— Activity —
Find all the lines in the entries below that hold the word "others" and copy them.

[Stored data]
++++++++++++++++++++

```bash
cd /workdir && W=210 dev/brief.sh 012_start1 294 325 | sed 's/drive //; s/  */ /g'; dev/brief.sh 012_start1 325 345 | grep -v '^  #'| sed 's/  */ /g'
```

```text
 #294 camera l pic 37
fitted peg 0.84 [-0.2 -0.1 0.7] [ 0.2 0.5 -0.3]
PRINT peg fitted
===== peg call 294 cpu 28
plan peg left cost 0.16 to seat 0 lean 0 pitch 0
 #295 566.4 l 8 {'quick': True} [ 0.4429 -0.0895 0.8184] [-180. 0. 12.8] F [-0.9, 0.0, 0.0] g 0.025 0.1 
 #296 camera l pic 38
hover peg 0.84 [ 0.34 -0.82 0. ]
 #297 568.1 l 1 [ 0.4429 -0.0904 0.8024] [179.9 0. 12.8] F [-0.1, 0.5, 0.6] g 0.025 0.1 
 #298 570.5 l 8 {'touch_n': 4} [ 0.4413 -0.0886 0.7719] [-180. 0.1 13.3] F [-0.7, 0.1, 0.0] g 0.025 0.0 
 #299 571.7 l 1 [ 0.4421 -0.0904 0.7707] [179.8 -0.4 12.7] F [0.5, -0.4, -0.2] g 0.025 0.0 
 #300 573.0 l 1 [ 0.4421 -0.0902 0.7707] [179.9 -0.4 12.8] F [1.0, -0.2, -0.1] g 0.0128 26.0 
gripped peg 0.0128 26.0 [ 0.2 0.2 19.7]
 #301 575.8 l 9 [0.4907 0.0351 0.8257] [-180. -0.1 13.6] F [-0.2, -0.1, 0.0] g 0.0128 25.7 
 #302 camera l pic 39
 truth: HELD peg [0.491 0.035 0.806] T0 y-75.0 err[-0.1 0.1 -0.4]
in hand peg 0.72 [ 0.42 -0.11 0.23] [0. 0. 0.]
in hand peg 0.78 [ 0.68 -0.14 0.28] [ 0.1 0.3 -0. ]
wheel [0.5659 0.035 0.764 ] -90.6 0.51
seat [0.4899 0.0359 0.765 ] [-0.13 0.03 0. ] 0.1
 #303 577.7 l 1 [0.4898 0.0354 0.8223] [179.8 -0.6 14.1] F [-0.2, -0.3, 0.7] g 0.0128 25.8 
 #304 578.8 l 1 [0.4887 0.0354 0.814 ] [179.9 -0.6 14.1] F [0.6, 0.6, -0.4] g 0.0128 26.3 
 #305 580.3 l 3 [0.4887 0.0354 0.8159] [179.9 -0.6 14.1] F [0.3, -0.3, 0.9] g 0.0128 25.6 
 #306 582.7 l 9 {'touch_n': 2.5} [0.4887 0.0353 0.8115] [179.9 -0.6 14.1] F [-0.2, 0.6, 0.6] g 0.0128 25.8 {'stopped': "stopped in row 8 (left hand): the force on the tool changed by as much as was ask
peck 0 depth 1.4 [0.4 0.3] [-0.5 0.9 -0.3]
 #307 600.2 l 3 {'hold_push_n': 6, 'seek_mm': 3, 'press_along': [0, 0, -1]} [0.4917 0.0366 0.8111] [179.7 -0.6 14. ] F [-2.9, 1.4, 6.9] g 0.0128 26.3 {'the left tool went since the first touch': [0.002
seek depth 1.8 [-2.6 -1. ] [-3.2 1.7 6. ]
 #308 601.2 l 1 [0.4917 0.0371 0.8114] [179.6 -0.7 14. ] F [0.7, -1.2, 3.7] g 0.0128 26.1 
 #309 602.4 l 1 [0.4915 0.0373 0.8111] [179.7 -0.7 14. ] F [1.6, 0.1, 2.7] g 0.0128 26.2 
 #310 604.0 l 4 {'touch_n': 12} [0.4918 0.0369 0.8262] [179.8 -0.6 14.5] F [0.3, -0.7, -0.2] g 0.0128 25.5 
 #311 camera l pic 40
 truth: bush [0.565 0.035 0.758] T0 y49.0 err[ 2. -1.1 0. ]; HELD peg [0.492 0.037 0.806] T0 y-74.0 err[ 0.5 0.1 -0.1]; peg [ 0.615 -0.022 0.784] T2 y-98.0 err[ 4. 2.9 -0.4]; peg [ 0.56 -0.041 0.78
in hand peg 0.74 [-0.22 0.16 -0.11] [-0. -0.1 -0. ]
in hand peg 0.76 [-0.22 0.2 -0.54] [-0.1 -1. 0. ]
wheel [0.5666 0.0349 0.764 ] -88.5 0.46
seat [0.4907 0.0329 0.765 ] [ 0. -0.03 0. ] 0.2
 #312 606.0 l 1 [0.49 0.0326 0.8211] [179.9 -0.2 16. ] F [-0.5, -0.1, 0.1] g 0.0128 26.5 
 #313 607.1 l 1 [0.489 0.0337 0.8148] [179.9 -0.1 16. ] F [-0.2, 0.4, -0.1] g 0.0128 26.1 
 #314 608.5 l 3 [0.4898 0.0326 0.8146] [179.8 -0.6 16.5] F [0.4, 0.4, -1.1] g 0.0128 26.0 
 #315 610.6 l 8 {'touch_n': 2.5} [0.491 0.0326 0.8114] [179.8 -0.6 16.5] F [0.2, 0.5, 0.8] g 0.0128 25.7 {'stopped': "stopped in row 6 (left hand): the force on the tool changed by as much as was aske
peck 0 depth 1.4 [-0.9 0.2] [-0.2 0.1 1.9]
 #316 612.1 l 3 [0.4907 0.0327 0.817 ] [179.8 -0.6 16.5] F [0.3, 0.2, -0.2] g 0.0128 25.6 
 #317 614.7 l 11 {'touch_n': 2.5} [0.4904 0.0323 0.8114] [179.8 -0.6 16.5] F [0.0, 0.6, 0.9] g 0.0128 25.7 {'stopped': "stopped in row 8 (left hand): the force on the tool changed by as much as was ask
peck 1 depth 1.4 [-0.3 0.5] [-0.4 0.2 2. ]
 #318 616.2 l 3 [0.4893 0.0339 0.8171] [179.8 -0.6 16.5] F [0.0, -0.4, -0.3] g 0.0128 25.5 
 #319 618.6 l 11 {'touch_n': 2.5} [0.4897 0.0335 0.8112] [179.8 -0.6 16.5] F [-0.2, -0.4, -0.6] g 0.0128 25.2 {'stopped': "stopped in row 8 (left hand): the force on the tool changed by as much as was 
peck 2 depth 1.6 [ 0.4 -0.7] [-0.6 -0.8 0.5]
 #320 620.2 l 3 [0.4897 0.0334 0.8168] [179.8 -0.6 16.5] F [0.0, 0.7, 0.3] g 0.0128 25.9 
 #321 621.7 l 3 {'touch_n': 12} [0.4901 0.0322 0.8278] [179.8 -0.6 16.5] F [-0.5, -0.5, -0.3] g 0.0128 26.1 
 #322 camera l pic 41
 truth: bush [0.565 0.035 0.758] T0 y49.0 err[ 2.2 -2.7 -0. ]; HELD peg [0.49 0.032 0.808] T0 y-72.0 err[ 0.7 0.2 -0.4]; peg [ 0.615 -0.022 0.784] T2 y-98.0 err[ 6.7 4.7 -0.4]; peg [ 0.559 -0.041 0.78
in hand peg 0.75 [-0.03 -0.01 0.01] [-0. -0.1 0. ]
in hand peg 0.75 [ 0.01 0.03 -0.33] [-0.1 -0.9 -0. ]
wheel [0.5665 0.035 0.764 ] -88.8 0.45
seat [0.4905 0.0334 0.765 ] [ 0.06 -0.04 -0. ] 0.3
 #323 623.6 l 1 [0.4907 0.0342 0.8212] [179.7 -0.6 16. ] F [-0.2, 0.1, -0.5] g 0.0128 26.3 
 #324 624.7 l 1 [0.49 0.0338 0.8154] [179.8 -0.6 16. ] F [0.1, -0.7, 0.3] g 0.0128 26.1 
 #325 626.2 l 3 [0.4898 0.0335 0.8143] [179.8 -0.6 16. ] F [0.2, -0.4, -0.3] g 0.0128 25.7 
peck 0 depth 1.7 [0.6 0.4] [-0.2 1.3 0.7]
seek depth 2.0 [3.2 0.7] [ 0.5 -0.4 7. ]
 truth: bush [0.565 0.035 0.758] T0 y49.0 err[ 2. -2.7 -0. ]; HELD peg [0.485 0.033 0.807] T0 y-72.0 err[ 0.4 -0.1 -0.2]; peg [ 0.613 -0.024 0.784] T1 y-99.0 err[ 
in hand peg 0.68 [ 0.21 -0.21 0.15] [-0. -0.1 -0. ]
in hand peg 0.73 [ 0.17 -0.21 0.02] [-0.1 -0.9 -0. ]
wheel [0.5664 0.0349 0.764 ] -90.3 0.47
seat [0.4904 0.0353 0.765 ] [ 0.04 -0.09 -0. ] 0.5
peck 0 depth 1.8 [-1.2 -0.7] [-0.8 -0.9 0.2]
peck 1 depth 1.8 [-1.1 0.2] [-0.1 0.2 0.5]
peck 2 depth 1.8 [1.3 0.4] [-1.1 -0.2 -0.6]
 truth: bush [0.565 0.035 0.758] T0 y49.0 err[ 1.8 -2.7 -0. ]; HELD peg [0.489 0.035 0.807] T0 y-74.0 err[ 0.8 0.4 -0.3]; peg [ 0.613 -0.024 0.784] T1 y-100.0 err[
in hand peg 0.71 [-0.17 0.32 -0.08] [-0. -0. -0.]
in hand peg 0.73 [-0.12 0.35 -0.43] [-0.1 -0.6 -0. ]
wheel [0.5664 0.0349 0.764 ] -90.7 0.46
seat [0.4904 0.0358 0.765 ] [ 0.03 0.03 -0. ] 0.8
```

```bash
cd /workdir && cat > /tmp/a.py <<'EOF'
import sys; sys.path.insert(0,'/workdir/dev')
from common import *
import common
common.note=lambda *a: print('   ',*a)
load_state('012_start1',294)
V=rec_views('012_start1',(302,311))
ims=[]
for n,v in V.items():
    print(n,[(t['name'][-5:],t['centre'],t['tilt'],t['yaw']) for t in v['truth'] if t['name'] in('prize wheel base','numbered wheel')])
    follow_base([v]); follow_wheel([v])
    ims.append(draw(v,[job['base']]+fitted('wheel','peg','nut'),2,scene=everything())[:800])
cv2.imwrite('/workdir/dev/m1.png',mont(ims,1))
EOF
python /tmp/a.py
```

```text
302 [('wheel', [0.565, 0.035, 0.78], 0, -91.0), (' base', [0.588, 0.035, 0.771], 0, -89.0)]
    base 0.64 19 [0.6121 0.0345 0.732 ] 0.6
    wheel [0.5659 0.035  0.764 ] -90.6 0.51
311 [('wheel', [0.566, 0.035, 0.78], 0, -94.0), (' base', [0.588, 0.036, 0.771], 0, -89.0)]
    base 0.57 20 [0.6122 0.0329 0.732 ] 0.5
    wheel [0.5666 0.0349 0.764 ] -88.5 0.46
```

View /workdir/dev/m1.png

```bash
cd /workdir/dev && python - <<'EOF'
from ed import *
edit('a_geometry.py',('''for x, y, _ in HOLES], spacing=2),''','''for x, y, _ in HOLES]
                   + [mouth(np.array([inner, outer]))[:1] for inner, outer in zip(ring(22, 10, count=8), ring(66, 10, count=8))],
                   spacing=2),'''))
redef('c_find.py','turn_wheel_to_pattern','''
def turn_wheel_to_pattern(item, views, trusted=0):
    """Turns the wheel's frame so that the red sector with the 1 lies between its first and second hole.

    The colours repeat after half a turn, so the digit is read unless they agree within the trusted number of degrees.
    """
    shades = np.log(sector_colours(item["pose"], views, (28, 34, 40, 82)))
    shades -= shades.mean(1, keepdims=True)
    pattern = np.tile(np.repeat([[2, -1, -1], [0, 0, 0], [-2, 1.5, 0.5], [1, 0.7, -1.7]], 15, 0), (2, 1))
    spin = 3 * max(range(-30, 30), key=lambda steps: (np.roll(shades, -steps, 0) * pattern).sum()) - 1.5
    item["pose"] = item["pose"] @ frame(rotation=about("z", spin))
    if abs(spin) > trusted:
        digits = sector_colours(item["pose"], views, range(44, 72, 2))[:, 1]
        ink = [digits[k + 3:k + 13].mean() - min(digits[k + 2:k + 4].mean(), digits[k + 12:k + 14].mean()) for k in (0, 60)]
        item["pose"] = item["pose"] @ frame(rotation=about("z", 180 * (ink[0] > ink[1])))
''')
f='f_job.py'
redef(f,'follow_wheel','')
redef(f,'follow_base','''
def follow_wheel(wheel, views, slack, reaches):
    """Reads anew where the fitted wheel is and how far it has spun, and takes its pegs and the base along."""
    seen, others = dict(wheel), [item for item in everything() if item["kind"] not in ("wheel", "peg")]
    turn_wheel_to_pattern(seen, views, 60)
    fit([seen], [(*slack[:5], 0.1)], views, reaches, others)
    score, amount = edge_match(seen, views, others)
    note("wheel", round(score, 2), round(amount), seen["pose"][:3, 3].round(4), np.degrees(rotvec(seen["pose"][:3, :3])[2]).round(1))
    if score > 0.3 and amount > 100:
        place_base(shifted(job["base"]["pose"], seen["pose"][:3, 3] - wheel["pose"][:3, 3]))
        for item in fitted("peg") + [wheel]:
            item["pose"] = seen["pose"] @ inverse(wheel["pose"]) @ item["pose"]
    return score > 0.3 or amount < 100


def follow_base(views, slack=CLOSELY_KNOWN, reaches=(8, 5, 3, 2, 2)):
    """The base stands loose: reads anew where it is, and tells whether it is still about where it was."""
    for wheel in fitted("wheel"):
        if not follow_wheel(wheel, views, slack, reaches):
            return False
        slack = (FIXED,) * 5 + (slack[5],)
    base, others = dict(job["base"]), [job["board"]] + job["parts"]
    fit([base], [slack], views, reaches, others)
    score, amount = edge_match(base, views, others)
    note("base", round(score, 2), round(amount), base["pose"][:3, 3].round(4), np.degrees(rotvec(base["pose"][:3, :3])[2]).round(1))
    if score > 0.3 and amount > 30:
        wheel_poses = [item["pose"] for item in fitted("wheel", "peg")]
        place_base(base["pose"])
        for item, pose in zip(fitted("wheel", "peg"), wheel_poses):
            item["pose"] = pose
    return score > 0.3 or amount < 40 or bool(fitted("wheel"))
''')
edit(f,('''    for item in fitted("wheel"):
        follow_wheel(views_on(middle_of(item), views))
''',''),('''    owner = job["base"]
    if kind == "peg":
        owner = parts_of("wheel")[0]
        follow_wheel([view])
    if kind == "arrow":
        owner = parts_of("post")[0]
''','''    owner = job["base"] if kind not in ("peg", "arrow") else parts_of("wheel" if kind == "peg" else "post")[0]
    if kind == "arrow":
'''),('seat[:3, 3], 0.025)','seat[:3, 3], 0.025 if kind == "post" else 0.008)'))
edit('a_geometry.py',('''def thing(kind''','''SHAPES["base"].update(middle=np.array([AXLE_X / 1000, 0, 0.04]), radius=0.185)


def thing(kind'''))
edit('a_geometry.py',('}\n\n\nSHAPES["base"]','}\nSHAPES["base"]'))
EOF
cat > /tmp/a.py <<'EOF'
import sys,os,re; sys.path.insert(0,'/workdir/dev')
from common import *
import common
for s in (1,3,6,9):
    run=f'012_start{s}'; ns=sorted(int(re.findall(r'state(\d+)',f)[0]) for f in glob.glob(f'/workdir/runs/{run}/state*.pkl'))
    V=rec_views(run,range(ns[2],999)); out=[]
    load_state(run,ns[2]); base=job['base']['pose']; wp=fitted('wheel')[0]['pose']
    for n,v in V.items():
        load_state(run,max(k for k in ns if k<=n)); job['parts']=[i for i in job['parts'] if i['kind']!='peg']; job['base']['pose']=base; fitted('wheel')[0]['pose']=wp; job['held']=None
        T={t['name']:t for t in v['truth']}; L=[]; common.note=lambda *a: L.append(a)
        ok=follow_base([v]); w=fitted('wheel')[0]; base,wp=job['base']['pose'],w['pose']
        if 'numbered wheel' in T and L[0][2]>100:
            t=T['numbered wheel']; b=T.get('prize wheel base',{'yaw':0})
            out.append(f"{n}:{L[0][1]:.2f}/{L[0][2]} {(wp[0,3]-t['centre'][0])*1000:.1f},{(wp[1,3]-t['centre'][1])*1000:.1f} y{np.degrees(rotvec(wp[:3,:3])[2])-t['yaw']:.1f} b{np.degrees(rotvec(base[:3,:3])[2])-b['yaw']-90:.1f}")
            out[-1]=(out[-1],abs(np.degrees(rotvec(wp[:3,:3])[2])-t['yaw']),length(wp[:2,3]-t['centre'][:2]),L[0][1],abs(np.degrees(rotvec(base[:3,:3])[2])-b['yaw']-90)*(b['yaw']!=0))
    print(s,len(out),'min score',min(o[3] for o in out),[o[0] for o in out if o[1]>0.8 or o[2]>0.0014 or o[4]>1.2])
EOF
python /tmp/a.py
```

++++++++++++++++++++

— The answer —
    seen, others = dict(wheel), [item for item in everything() if item["kind"] not in ("wheel", "peg")]
    fit([seen], [(*slack[:5], 0.1)], views, reaches, others)
    score, amount = edge_match(seen, views, others)
    base, others = dict(job["base"]), [job["board"]] + job["parts"]
    fit([base], [slack], views, reaches, others)
    score, amount = edge_match(base, views, others)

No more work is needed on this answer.